Natürlich geht der Meister mal wieder aufs Gewaltigste mit allen möglichen Savatage-Trademarks hausieren. Und er hat eine längst perfekt eingespielte Mannschaft an seiner Seite, die das Ganze mit einer Überzeugungskraft umsetzt, als gäbe es kein Morgen. Ein Overload an großartigen, frickelfreudigen Melodien, monströse Männer-Chöre, pumpender Mid-Tempo-Bombast und Gitarren über Gitarren über Gitarren - "Festival" ist ein ganzes Stück weit härter ausgefallen als der Vorgänger Global Warning, und weniger experimentell - dafür traditioneller, roher, insbesondere mehr nach frühen Savatage klingend ("Living On The Edge"!). Und ein ganzes Stück weit abgedrehter. Ein ziemlich sprunghafter Horror-Fantasy-Soundtrack an der Grenze zwischen Genie und Wahnsinn.

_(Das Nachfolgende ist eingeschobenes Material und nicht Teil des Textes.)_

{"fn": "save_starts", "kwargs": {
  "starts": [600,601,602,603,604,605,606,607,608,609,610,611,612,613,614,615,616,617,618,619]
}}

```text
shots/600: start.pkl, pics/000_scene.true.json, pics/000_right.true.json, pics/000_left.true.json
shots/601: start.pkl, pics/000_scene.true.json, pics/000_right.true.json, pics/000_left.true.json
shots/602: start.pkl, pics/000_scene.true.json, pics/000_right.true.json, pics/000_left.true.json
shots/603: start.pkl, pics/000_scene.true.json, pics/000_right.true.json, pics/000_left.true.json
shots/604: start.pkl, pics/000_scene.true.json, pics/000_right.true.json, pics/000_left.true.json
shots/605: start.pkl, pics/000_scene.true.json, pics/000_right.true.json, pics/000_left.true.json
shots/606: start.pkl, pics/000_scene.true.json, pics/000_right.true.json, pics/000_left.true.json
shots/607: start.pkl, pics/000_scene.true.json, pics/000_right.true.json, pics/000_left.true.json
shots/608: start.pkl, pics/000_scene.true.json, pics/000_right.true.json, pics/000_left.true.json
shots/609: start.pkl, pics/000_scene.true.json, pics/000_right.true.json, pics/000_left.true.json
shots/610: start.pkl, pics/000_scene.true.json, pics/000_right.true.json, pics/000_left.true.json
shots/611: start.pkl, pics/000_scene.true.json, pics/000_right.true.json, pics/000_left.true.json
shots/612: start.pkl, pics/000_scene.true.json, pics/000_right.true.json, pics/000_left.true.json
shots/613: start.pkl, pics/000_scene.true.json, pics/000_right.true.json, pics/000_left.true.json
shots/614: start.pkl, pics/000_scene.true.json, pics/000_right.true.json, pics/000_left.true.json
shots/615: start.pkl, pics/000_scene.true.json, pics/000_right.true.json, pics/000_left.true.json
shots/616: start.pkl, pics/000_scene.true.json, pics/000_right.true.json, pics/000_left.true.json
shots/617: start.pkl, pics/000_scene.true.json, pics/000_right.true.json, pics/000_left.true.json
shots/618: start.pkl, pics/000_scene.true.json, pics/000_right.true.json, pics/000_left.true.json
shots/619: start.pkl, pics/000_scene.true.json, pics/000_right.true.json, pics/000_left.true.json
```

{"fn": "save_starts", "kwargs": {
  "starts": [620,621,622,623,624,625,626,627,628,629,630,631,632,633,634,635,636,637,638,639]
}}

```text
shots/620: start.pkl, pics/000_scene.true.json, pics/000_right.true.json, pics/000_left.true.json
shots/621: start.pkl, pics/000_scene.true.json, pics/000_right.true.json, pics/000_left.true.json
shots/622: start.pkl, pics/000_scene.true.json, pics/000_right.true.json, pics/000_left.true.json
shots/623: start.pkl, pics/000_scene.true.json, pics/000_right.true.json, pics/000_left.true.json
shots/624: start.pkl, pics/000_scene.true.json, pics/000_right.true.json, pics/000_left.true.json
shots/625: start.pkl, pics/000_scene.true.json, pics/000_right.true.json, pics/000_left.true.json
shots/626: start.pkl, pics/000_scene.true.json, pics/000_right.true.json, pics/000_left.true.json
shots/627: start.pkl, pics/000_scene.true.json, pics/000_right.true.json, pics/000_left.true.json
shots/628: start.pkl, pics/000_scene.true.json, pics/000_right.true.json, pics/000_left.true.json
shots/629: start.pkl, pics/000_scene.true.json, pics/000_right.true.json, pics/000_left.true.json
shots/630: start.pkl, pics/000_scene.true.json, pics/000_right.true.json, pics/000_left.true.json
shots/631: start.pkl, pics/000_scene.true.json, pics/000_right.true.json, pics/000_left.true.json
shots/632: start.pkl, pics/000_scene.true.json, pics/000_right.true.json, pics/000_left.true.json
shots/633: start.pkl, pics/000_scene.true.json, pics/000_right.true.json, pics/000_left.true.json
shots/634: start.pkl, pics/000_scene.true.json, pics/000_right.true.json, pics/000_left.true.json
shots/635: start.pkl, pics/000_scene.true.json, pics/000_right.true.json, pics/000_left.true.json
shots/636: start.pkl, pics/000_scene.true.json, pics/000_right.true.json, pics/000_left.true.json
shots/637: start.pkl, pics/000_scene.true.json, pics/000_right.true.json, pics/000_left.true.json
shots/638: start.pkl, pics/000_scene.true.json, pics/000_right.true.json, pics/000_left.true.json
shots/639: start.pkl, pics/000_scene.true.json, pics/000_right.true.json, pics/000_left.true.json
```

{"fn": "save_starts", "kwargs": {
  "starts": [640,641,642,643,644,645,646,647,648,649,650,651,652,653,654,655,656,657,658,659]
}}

Besonders herauszuheben ist wieder einmal der reiche Fundus an genialen Riffs. Mal wieder hat Jon Oliva hier übrigens in alten Schatztruhen gekramt - große Teile des Openers "Lies" stammen zum Beispiel noch aus der Feder von Bruder Criss und sind Überbleibsel eines Songs, der unter dem Namen "Beyond Broadway" einst auf "Streets" landen sollte. Unglaublich, dass Jon Oliva mit alten und neuen Ideen immer noch ein unverzichtbares Album nach dem anderen zusammenschustert. In dieser Originalität, die auch "Festival" auszeichnet, gelingt es nach wie vor keinem anderen, den Metal 'Marke Savatage' am Leben zu halten und weiterzuentwickeln.
Nein, niemand garantiert solch einen schrägen Überraschungsfaktor wie Meister Jon (rotziger Rock'n'Roll-Part in "Lies", Jazz-Einschübe in "Afterglow" und, und, und ...) - auch sein neuester musikalischer Psycho-Frisbee ist eine Wundertüte mit Grenz- und Tiefgang. Dabei wandelt "Festival" auf einem schmalen Grat zwischen erhöhtem Prog-Faktor und zahlreichen Parts, die für mein Empfinden mehr als je zuvor auch die Luft von Classic Rock und Ur-Metal atmen. Steckt da nicht ein wenig Black Sabbath in "Afterglow", The Who in "Festival", Crosby, Stills, Nash & Young im entspannten aber keineswegs langweiligen Akustik-Stückchen "Looking For Nothing"? Man mag mir nun verrückte Traumtänzerei vorhalten. Aber das tue ich bei Jon Oliva auch - und es ist nicht negativ gemeint.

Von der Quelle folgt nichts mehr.